Черноту я собиралась впитать в камень у дороги. Камень, в отличие от того же древесного ствола, не передаст темную энергию земле.
– Эй, – возмутился Алан, – такую субстанцию собираешься изничтожить почем зря.
Ну да, если уж смеяться, то Ал – первый. Готов шутить свои шутки днями напролет.
– А куда ты предлагаешь мне её деть?
– Да вон хоть на него… – Напарник указал на парнишку, явно пьяненького, неуверенно шатающегося.
– Может, сразу в кофейню зайдем, – отозвалась я цинично, – забросим эту дрянь в зерна, и половина квартала будет ползать друг перед другом на коленях. Или сразу в систему центрального водоснабжения? Тогда будет нам общегородской день «Стыда и Покаяния».
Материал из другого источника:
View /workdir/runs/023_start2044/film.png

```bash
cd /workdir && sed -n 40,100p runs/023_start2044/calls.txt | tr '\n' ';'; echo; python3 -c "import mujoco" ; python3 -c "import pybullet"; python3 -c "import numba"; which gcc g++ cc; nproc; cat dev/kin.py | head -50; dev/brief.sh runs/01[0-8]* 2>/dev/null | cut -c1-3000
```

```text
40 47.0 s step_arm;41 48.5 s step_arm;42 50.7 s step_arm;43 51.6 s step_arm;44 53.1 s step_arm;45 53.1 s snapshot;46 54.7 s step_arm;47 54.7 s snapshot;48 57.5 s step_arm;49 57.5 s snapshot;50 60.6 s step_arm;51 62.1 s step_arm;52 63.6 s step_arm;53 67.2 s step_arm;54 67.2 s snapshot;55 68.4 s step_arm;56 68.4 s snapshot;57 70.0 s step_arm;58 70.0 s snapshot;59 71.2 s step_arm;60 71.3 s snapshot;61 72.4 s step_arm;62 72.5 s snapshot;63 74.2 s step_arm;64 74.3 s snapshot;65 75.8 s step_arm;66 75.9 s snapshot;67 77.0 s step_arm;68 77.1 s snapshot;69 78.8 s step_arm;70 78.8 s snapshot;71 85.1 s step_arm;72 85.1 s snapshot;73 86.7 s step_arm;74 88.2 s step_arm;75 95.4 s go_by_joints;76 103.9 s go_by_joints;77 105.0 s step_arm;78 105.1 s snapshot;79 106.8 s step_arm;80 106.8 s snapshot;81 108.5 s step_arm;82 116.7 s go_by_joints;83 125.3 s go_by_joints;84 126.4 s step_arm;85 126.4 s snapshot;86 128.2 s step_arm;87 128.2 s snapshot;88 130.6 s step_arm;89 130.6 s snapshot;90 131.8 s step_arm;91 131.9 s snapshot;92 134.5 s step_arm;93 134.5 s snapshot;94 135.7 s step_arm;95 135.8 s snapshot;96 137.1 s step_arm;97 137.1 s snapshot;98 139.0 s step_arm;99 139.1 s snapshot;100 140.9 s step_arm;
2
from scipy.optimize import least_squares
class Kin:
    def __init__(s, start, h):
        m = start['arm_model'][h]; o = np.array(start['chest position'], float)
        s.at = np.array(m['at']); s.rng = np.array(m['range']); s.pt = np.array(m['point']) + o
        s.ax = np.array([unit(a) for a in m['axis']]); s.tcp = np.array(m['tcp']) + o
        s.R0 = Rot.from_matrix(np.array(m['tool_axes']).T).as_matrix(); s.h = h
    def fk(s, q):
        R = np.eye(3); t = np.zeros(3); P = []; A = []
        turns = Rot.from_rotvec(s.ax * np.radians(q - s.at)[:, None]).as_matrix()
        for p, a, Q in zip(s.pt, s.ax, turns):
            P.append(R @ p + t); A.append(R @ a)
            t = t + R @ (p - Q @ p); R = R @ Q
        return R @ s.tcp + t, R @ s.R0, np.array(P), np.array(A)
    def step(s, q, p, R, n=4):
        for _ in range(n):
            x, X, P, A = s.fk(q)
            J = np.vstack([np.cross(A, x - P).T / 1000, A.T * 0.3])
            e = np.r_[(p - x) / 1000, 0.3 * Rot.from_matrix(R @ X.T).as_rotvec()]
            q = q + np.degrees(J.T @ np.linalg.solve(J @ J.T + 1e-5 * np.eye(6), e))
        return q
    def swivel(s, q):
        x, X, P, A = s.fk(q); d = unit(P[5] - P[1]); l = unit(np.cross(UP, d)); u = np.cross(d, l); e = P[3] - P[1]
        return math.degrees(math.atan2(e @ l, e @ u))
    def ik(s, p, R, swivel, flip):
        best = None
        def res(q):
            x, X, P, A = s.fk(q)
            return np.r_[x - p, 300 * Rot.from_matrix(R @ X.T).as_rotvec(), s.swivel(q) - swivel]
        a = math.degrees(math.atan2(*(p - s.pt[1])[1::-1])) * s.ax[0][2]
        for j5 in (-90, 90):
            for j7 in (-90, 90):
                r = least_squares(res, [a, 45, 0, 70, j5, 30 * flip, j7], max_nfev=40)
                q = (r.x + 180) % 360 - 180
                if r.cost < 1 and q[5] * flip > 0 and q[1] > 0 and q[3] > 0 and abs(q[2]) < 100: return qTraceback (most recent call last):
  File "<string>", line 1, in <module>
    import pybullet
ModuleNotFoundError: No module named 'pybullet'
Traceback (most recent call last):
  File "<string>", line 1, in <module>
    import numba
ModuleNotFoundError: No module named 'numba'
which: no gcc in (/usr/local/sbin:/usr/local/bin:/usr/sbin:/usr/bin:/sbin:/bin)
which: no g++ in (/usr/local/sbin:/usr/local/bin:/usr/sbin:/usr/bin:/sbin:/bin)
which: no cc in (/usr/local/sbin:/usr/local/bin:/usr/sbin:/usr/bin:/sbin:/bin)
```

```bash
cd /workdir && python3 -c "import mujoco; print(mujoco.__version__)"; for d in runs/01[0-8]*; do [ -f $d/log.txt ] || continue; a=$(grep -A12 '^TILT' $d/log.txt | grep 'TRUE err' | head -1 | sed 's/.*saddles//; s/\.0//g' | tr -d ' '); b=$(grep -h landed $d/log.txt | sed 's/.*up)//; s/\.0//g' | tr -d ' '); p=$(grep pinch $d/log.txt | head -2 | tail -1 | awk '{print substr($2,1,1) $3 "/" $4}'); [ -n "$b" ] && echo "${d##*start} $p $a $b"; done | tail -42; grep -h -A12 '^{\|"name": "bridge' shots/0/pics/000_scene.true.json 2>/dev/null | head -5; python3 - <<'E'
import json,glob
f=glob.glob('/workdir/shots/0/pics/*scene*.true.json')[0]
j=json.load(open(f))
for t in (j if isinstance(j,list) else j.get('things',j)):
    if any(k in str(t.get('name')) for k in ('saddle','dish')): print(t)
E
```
Пока дрянь с моей ладони стекала в камень, похожая на нефтяной «лизун», Ал трясся, прижимая пальцы к глазам. Теперь случай с Вадриком станет наиболее частым, вызывающим смех, воспоминанием. Заперев чужую субстанцию в булыжник, я сделала вывод, что юмор всегда побеждает логику.
И отряхнула ладони.
Глава 9
(MikeTramp- Freedom)
В дорогах есть волшебство. Свобода, слияние духа, скорости и окружающего пространства. Я всегда любила город, в котором жила, но еще больше любила пути, расходящиеся от него в стороны. А дорога к Западным Холмам – одна из самых красивых.
Поднятая крыша, солнечные лучи, поглощаемые стеклами моих же солнечных очков, вихрь из танцующих волос – в такие моменты я ощущала собственную с миром цельность, счастье. Сливались воедино зеленые всполохи полей, бетонная лента шоссе, урчание мотора. Густые запахи покладистых трав, малахит листвы и лазурная бесконечность небесного купола. Способная ощущать все стихии разом, я пропитывалась Водой – капельками росы в тенистых лугах, влагой далеких дождевых облаков, журчанием ручейков. Солнечным Огнем, стабильной благостью Земли, но более всего Ветром – весело скачущим параллельно с моим авто невидимой азартной колесницей. Ветер этот обтекал окна кабриолета, ненадолго усаживался на пассажирское сидение, чтобы с неслышным хохотом завихриться прочь. Озорник. Один из таких ветров жил по соседству с ранчо Роберта и приходил на закате погладить наши лица.